Millions of Jobs Shipped Overseas: How to Reverse the Trend

U.S. multinational firms are shedding millions of American jobs while adding millions overseas. According to a recent Wall Street Journal story, newly released data from the U.S. Commerce Department showed that from 2000 to 2009, big firms eliminated 2.9 million jobs in the U.S. while creating 2.4 million jobs in other countries.

These new numbers underscore that the persistently high unemployment rate the U.S. currently faces is not simply the result of the most recent recession. Rather it’s part of a decade-long trend in which there has been zero growth in private sector jobs nationally. Our onerous business tax system, with its 35% income tax rate and its 6.2% employer portion of the payroll tax, makes it clear why this is happening. This system rewards debt – which is deductible – while punitively taxing the engines of economic growth – capital investment, employment, and savings.

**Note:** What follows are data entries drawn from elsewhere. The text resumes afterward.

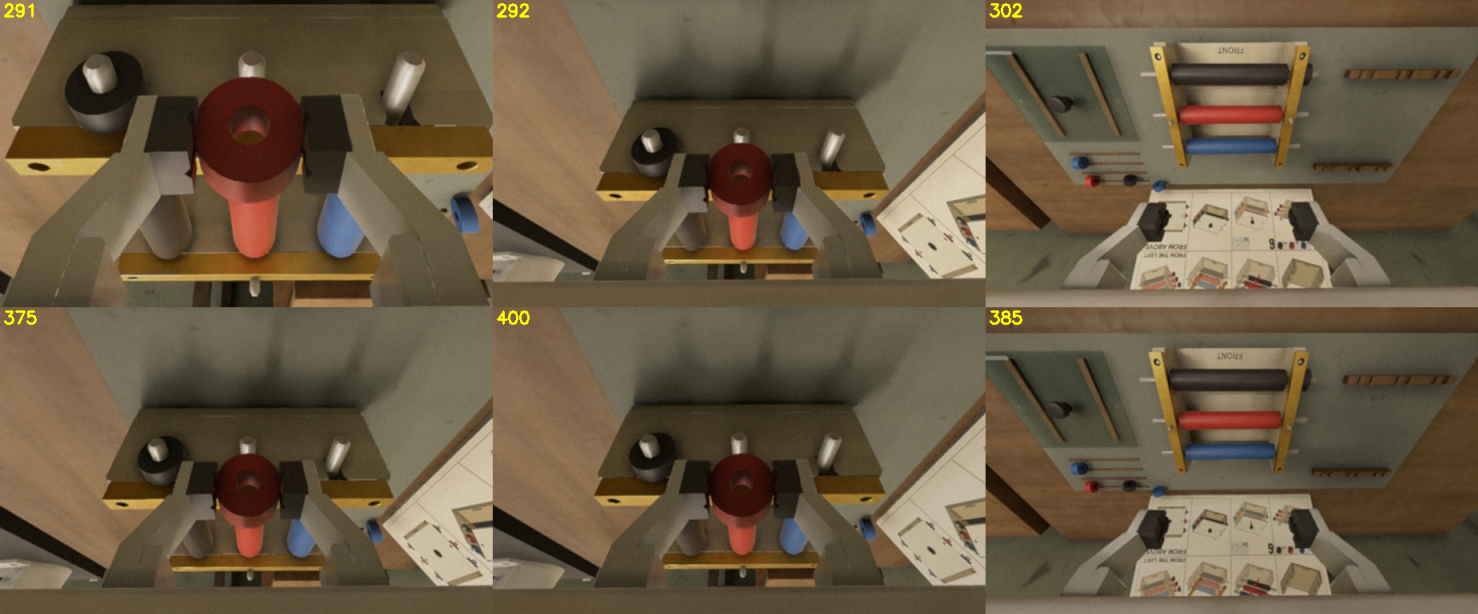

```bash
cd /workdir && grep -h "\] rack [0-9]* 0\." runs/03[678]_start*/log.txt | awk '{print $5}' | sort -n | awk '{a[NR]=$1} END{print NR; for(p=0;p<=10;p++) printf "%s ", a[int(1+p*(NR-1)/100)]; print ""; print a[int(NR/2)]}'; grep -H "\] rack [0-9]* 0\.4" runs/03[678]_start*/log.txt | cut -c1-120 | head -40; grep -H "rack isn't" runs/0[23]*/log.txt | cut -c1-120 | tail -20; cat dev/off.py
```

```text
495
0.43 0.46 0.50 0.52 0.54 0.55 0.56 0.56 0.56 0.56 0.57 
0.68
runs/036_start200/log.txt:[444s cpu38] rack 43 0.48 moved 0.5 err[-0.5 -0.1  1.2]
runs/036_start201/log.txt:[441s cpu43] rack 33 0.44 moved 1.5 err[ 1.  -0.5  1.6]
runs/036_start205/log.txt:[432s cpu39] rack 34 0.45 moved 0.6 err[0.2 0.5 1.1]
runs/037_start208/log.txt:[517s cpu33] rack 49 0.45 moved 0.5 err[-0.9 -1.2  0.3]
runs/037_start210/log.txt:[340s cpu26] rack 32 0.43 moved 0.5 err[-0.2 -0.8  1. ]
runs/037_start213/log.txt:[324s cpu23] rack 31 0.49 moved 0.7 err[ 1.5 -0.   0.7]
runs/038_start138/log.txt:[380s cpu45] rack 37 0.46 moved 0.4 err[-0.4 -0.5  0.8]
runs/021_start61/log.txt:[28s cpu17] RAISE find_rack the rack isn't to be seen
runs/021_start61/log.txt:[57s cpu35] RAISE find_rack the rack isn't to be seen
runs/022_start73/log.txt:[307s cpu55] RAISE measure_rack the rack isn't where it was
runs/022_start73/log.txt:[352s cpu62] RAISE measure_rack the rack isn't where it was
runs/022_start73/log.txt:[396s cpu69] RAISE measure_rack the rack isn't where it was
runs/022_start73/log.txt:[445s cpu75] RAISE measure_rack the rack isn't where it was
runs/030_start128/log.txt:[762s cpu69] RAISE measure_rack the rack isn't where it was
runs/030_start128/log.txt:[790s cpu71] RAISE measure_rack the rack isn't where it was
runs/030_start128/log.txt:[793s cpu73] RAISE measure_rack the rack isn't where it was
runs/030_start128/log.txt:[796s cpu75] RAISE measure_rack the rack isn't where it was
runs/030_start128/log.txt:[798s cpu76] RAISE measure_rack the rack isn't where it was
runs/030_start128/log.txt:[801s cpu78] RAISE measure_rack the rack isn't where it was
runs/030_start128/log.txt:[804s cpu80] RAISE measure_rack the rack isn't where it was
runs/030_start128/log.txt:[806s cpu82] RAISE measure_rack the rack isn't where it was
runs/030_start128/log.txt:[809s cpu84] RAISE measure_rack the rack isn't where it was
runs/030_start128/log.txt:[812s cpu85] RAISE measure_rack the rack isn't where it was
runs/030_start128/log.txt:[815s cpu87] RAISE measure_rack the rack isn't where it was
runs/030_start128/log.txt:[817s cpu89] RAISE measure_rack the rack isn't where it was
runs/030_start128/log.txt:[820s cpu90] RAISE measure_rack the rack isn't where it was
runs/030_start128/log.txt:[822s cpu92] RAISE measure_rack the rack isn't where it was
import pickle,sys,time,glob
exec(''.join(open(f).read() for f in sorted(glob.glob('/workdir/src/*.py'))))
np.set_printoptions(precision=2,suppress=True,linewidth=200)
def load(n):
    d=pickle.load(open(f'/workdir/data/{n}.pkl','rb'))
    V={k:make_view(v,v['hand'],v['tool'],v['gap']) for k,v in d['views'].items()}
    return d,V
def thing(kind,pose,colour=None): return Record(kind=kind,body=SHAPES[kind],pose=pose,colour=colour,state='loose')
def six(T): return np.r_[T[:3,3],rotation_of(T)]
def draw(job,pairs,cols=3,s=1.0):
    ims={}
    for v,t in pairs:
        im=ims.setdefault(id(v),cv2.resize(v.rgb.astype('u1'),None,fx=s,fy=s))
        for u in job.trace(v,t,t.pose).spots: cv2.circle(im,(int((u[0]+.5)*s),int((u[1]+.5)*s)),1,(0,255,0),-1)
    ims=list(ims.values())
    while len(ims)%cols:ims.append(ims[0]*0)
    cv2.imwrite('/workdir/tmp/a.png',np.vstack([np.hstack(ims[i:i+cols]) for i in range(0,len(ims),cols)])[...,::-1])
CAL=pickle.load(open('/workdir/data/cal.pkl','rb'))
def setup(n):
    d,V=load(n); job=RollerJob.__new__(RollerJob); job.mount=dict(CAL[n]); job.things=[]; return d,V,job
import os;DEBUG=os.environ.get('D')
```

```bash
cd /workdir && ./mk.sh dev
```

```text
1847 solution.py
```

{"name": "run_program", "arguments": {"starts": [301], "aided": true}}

Over the past four decades, every other major trading country in the world has put into place a border-adjusted business consumption tax which places our companies, on average, at an 18% tax disadvantage with our trading competitors. Meanwhile, foreign manufacturers of goods shipped into the United States don’t have to pay our corporate taxes and simultaneously receive a tax credit on their business consumption tax back home. As an example, Germany enjoys an advantage of 19% under this system. That means that a 19% tax is added to the cost of a Cadillac when GM exports it to Germany. And when a Mercedes makes its way to the U.S., not only does the German manufacturer not have to pay a similar tax, it also receives a refund from its own government on the 19% tax it paid for the goods and services that went into building their car. This same scenario gets played out over and over with all our trading competitors with the only difference being that the advantage changes based on each country’s business consumption tax rate. For China it’s a 17% advantage, Mexico’s is 16%, and the U.K.’s is 20%, just to give a few examples.

Eliminating our onerous business tax system and replacing it with an 8% border-adjusted business consumption tax will level the playing field with our trading competitors and will give U.S. multinationals an incentive to create jobs in America.